The TJX Companies plans to launch homegoods.com in the third quarter of fiscal 2021. Management reported that it believes the retailer can capture a greater share of the home sector through an online presence. The company reported that its comps and average unit retail are very strong, with its Homesense business even stronger than its HomeGoods business. Management is confident about taking the business online amid current consumer product discovery and buying behaviors and delivery preferences.
What We Think
In order for off-price retailers to remain agile and competitive, we expect further segmentation by consumer and category moving forward. We believe there are opportunities to launch targeted categories within off-price, just as TJX has done with its HomeGoods and Homesense banners. We are seeing this trend in the value-concept space, with value retailers identifying opportunities within their portfolios to reach new customers through smaller-format concept stores targeting specific demographics. For example, Dollar General launched 9,000-square-foot “Popshelf” stores in October 2020, offering seasonal home décor and beauty products geared toward women in diverse suburban communities. In March 2021, Five Below announced the introduction of Five Beyond, a format that offers a higher-end product assortment to reach a more affluent customer base.
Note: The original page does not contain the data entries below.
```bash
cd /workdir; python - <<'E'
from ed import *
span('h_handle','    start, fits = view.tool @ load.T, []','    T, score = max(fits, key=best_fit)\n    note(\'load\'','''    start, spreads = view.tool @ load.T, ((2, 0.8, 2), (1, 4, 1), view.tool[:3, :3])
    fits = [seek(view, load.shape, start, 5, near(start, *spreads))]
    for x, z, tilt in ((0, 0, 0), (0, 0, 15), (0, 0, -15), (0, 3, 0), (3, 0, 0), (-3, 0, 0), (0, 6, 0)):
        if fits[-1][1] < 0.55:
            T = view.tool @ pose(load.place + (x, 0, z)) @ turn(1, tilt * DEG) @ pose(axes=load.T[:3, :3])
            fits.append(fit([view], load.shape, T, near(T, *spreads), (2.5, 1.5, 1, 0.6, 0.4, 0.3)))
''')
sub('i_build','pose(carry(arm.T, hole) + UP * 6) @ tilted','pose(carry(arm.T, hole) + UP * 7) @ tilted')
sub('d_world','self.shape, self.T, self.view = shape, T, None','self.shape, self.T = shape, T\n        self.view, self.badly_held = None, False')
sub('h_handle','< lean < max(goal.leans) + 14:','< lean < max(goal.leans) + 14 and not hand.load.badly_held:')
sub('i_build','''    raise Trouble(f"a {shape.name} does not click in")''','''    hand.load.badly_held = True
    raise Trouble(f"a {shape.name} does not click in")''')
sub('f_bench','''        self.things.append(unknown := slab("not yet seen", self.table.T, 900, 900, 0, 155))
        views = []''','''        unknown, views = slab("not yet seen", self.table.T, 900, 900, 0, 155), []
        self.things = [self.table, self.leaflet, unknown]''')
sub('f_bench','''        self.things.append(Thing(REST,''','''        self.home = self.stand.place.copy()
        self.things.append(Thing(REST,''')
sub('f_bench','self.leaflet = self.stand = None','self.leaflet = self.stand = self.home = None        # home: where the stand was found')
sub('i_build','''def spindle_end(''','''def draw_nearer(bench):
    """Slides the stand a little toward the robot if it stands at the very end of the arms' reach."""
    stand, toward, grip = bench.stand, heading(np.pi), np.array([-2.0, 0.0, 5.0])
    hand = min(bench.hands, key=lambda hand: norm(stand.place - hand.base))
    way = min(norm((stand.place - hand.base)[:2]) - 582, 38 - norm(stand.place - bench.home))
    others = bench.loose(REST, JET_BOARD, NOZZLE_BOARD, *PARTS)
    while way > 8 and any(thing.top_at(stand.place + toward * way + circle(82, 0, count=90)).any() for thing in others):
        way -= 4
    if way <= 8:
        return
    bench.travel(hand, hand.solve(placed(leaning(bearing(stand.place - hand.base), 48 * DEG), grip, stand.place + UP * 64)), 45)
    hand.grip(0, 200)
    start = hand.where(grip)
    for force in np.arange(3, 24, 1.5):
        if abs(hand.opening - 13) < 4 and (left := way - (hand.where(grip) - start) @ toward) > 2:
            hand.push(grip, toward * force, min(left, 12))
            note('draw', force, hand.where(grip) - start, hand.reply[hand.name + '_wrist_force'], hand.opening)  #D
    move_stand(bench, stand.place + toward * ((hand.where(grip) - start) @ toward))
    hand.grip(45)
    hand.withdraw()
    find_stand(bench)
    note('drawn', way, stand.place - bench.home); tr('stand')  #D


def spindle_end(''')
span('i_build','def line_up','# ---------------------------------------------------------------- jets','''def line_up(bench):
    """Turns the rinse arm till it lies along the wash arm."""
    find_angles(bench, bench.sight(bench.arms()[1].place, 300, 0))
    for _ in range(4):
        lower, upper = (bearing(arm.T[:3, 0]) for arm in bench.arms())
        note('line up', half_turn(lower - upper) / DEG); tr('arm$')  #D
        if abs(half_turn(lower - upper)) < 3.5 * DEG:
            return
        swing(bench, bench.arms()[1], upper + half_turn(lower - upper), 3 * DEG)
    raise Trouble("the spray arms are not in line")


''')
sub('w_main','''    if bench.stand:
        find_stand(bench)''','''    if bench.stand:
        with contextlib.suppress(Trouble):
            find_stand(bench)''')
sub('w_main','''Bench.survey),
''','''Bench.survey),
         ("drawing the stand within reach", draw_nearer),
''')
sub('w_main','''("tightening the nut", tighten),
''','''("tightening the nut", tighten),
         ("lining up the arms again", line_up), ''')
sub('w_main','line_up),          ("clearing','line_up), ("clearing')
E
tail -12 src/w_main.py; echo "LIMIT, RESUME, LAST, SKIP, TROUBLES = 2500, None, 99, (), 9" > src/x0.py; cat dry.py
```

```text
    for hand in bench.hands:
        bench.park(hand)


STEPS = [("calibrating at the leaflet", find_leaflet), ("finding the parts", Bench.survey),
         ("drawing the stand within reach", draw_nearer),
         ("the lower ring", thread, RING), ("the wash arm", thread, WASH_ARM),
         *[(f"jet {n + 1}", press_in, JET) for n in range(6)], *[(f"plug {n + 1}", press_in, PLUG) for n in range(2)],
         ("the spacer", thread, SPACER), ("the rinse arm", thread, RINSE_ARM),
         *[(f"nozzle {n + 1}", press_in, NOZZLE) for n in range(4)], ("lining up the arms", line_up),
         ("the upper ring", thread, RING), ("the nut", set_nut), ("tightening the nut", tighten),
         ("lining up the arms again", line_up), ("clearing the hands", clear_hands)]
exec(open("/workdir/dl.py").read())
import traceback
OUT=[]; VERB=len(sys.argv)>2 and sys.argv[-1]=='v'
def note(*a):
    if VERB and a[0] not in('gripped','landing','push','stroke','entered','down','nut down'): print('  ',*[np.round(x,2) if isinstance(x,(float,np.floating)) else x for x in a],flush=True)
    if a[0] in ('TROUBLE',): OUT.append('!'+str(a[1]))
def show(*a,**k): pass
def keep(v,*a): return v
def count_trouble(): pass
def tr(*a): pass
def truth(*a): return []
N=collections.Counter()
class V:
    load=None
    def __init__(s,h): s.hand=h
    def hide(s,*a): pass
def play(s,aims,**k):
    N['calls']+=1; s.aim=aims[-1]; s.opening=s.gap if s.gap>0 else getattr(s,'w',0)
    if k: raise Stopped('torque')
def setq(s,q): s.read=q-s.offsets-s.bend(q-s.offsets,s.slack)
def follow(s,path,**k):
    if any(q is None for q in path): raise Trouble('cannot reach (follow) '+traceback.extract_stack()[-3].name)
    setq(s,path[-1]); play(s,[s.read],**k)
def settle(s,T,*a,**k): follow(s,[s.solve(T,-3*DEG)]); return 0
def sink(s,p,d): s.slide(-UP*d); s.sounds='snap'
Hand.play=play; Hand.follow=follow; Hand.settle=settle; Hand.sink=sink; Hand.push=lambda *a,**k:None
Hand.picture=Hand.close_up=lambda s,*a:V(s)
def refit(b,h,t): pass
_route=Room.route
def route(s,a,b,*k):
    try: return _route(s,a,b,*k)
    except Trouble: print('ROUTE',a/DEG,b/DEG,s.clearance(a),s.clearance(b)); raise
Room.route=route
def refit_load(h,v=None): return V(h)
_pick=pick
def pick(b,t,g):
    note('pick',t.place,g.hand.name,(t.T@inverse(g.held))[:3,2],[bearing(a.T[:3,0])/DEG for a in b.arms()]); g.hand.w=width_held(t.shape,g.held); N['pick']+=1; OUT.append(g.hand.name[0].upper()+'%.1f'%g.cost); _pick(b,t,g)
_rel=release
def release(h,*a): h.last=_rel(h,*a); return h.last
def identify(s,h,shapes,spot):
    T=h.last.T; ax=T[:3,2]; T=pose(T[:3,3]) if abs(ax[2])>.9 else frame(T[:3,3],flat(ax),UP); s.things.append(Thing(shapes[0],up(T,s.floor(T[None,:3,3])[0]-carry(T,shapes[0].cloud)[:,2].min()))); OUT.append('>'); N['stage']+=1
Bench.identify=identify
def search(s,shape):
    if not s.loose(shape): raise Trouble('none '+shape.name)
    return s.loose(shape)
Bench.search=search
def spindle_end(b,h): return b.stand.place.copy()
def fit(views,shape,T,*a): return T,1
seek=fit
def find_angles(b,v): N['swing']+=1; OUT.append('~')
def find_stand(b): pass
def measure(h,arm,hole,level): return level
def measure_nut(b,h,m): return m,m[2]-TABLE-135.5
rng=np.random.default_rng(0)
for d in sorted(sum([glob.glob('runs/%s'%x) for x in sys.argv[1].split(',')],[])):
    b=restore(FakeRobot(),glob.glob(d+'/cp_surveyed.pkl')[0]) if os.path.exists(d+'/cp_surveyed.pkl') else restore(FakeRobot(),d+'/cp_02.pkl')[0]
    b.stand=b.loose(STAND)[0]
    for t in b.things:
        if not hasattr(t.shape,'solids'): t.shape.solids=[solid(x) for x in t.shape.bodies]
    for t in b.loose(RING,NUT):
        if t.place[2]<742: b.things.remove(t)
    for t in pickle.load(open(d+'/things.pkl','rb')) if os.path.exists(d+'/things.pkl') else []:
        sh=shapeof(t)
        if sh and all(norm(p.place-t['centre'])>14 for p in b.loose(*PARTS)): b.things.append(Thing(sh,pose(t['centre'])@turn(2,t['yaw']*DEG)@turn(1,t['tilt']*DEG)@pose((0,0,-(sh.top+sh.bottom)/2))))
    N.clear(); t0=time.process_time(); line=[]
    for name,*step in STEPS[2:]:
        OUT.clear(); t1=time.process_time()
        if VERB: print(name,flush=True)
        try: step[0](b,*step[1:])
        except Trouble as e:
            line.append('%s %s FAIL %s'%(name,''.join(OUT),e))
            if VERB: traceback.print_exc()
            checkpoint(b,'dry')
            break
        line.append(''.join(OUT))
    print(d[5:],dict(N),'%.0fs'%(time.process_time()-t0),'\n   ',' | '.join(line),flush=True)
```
We also expect the off-price sector to become more competitive as online and physical players increasingly encroach on value offerings (including big-box retailers, e-commerce giant Amazon, warehouse clubs, value discounters and resale retailers). This will push off-price retailers to think differently about positioning, pricing and product differentiation, further driving creativity and the testing of new concepts or categories.
We believe that it will be difficult for off-price retailers to remain competitive through a physical-only retail presence. However, e-commerce is particularly challenging in off-price retail due to the high number of different SKUs (stock-keeping units), brands and styles that such retailers offer. It is also difficult for off-price retailers to recreate the in-store experience of product search and discovery—the “treasure hunt” experience that is often associated with off-price. Nordstrom Rack is dedicated to becoming the biggest online, off-price retailer and believes that it due to its synergy with its Nordstrom banner, it will be able to leverage its infrastructure and services to gain efficiencies across both banners and offer BOPIS and ship-from-store services.
We expect that off-price stores will continue to become smaller, with retailers set focusing even more aggressively on inventory efficiency and specializing offerings based on geographic consumer trends.